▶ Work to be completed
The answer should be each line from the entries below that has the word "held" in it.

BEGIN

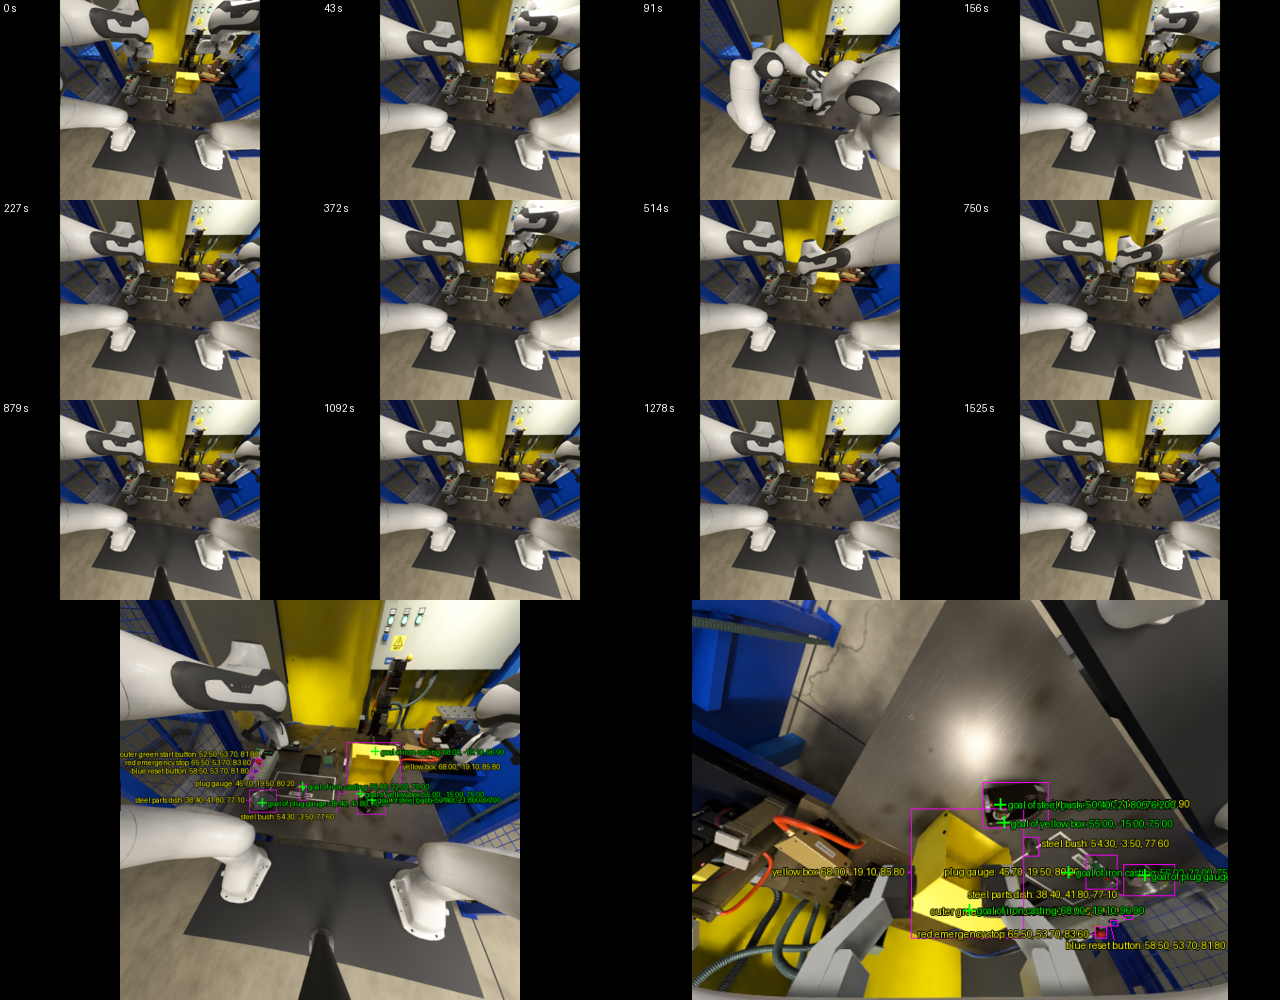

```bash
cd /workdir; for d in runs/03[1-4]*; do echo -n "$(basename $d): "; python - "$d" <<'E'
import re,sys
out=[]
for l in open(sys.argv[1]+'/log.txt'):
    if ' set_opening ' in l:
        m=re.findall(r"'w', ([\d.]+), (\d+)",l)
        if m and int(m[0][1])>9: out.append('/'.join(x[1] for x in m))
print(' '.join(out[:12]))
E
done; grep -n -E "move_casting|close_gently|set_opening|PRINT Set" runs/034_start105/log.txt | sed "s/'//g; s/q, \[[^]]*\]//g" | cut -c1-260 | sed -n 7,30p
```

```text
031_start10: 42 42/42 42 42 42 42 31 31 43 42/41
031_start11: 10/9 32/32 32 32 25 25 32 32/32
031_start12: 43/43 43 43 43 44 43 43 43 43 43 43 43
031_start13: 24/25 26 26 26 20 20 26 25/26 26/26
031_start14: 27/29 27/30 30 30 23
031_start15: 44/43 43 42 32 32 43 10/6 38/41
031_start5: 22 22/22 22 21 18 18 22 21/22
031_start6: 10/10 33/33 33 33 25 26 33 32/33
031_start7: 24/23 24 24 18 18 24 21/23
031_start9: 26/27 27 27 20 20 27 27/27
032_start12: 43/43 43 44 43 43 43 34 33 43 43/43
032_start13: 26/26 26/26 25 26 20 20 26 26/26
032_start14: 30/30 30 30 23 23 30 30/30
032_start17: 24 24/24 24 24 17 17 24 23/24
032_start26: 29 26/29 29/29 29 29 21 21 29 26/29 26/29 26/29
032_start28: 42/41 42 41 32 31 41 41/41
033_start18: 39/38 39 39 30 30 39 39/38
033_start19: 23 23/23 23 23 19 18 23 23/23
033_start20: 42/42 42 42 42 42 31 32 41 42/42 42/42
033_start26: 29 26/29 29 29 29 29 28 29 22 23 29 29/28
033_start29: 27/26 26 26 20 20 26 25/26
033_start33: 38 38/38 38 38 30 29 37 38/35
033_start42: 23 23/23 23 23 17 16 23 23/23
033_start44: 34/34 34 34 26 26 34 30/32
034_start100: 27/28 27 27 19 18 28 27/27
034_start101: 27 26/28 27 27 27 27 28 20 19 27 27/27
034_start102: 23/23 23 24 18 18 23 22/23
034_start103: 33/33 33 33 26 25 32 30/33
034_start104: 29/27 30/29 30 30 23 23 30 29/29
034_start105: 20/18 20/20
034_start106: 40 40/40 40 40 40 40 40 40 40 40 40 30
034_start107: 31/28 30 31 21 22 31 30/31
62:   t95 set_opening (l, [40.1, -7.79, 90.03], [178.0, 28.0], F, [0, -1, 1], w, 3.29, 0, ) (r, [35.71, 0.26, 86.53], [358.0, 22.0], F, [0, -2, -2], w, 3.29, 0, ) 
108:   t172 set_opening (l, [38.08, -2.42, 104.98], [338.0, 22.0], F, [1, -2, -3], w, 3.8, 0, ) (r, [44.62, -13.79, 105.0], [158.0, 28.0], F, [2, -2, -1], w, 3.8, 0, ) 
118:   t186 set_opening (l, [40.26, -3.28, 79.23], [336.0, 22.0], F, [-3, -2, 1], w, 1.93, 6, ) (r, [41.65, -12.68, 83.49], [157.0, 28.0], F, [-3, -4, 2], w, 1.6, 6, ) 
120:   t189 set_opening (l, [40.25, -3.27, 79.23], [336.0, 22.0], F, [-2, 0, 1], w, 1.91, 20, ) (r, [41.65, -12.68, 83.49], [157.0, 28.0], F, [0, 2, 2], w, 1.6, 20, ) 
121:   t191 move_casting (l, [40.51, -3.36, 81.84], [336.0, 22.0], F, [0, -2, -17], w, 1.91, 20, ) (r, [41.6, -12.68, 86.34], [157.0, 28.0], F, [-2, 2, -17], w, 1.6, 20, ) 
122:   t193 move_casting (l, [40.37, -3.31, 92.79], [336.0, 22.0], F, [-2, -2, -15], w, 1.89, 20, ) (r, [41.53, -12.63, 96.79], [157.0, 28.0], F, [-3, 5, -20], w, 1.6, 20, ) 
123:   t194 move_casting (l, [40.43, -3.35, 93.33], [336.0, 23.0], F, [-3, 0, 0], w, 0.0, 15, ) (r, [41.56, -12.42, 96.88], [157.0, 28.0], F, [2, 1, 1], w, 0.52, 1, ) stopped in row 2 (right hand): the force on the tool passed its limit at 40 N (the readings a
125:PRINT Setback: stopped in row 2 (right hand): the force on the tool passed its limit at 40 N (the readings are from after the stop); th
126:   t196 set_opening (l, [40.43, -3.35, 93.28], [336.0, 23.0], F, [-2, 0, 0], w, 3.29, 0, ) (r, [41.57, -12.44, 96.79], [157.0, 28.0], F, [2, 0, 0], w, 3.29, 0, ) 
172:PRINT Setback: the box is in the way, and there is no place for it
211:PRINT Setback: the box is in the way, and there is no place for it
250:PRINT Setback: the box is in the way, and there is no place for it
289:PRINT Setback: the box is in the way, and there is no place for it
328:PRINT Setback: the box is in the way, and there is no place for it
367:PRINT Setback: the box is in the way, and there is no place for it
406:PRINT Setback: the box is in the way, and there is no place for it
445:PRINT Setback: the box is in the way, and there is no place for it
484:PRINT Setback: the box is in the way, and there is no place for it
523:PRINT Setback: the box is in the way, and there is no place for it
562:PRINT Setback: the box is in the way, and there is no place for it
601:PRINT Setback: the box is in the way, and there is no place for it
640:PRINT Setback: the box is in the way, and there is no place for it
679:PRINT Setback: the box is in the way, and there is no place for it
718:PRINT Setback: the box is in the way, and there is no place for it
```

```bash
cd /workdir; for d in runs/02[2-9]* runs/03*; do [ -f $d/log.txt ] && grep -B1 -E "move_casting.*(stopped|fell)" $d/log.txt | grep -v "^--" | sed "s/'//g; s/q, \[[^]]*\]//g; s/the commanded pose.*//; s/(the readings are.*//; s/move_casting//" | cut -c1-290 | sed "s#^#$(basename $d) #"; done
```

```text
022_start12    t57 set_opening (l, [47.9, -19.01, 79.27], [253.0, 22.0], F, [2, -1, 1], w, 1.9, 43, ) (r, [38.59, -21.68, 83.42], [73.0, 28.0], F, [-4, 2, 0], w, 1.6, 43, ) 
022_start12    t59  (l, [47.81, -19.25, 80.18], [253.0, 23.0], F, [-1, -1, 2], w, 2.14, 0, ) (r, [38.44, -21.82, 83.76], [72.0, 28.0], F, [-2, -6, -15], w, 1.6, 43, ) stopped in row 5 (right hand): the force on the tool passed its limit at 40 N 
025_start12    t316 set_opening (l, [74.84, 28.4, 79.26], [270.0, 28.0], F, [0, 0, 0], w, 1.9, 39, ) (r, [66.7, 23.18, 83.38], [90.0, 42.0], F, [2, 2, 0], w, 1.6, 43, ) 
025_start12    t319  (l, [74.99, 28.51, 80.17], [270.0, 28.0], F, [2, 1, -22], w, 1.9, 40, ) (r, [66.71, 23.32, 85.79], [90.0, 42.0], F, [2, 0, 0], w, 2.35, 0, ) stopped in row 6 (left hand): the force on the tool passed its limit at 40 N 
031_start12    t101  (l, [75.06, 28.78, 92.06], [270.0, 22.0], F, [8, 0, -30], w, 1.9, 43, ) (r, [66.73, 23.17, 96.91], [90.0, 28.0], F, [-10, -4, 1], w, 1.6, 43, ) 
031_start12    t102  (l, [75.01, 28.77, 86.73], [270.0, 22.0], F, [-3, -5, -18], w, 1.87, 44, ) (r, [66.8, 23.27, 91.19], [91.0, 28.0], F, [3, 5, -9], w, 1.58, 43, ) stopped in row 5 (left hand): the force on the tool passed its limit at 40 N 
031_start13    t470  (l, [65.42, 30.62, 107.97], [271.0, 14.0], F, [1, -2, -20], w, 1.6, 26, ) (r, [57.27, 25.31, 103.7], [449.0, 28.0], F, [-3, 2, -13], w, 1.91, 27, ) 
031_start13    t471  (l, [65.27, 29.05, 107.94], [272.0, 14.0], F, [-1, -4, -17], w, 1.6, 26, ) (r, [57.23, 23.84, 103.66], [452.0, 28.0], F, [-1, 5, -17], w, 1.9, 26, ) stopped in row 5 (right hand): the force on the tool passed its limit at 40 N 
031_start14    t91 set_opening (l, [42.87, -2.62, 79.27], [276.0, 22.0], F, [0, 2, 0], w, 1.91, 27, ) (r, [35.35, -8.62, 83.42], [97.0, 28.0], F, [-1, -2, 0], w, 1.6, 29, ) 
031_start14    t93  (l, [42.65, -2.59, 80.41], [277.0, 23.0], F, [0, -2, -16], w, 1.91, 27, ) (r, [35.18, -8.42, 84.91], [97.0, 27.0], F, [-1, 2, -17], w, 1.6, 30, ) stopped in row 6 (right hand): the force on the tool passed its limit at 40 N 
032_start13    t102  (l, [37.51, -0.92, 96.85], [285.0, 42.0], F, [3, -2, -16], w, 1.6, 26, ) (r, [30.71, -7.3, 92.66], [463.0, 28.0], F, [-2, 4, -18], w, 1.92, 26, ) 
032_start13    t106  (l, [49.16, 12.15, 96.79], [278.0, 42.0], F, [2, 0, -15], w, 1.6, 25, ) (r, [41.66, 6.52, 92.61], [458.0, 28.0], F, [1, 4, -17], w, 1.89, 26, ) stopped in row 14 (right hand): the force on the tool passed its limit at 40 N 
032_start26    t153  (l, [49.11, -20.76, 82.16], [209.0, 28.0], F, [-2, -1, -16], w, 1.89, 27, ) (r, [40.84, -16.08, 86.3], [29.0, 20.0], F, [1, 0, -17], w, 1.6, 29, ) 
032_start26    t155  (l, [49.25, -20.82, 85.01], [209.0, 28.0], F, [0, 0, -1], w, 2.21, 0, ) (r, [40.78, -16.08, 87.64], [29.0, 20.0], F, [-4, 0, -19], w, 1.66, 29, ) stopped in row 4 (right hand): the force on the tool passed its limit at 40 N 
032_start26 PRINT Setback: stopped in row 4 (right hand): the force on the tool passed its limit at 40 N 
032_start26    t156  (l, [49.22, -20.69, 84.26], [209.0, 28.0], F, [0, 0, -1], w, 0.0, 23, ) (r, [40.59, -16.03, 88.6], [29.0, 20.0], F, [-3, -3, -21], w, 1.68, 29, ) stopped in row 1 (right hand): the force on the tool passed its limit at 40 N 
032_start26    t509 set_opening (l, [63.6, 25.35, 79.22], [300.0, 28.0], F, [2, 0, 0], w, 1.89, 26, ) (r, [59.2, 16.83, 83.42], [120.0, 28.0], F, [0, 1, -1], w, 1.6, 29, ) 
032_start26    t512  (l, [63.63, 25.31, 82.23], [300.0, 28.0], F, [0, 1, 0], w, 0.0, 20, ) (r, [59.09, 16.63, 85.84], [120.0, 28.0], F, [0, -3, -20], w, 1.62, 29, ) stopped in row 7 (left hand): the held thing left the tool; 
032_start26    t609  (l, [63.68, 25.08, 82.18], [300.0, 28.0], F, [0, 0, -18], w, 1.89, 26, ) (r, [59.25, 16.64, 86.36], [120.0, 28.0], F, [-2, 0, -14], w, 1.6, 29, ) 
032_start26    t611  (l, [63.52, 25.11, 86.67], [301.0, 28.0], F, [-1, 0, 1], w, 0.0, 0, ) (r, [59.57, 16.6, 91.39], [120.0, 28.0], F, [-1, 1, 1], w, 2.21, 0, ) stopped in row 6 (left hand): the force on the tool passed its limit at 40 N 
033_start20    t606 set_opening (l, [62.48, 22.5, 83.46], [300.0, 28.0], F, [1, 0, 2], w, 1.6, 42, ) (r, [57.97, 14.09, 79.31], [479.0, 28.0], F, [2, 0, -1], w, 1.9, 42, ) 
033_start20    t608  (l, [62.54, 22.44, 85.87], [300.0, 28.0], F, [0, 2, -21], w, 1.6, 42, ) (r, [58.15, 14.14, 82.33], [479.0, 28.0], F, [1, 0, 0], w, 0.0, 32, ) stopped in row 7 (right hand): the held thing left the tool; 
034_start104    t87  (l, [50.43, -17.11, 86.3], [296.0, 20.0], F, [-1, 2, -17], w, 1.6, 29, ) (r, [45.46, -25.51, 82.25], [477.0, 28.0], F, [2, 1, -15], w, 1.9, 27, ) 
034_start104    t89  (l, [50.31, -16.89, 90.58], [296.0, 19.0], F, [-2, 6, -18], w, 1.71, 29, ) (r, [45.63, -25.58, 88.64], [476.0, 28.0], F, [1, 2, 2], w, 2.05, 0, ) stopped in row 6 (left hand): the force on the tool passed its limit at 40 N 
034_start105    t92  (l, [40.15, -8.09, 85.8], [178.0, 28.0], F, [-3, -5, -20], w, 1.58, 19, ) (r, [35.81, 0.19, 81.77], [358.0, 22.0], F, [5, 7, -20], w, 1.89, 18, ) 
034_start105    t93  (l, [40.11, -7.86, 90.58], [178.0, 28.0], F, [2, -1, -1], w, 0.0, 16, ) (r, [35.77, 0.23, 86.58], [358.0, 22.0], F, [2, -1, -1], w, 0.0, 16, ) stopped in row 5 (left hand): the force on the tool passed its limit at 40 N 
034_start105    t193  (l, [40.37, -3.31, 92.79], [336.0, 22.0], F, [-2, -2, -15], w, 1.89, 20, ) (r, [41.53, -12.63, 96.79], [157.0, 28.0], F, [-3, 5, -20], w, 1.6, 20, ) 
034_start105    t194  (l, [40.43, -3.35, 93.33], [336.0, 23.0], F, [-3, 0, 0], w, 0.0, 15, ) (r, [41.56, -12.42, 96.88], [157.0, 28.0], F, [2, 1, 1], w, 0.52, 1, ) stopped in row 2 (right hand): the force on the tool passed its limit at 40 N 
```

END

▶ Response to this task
032_start26    t512  (l, [63.63, 25.31, 82.23], [300.0, 28.0], F, [0, 1, 0], w, 0.0, 20, ) (r, [59.09, 16.63, 85.84], [120.0, 28.0], F, [0, -3, -20], w, 1.62, 29, ) stopped in row 7 (left hand): the held thing left the tool; 
033_start20    t608  (l, [62.54, 22.44, 85.87], [300.0, 28.0], F, [0, 2, -21], w, 1.6, 42, ) (r, [58.15, 14.14, 82.33], [479.0, 28.0], F, [1, 0, 0], w, 0.0, 32, ) stopped in row 7 (right hand): the held thing left the tool; 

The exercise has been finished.